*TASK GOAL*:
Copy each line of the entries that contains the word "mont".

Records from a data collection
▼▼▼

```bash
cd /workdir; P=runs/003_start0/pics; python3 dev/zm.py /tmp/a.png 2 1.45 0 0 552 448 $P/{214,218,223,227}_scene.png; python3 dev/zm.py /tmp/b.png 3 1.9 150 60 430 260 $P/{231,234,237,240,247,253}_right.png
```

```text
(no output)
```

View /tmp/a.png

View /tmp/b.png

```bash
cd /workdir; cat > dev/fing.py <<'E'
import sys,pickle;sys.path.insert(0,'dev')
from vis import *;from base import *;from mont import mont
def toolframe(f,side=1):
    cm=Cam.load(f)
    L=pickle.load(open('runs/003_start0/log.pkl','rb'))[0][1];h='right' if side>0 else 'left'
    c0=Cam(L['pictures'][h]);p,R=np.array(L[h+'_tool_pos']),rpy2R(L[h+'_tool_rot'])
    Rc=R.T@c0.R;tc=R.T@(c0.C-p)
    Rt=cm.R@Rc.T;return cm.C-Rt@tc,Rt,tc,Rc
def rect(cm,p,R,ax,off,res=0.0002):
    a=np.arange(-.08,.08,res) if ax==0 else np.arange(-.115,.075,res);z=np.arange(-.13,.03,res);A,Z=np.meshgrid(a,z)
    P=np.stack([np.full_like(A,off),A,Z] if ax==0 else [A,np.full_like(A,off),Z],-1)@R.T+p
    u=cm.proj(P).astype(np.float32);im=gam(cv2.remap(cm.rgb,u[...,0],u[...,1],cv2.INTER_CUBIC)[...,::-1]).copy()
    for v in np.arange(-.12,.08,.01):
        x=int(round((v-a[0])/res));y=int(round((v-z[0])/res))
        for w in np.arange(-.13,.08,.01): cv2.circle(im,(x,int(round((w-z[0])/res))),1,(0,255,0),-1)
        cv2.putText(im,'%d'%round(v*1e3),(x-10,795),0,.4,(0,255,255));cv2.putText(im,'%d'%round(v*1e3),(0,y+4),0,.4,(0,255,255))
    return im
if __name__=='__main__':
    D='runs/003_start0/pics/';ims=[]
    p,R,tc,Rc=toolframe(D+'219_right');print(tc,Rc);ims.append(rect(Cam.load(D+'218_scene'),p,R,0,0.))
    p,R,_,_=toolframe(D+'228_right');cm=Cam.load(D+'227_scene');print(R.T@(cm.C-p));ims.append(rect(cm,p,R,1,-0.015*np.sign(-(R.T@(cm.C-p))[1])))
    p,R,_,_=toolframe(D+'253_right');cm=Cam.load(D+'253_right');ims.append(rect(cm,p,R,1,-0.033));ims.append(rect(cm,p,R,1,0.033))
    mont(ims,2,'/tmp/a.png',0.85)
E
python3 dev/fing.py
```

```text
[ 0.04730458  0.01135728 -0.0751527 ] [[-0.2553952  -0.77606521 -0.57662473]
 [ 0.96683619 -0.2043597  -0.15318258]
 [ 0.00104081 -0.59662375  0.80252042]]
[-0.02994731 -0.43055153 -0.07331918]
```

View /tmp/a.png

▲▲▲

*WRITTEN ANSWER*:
from vis import *;from base import *;from mont import mont
    mont(ims,2,'/tmp/a.png',0.85)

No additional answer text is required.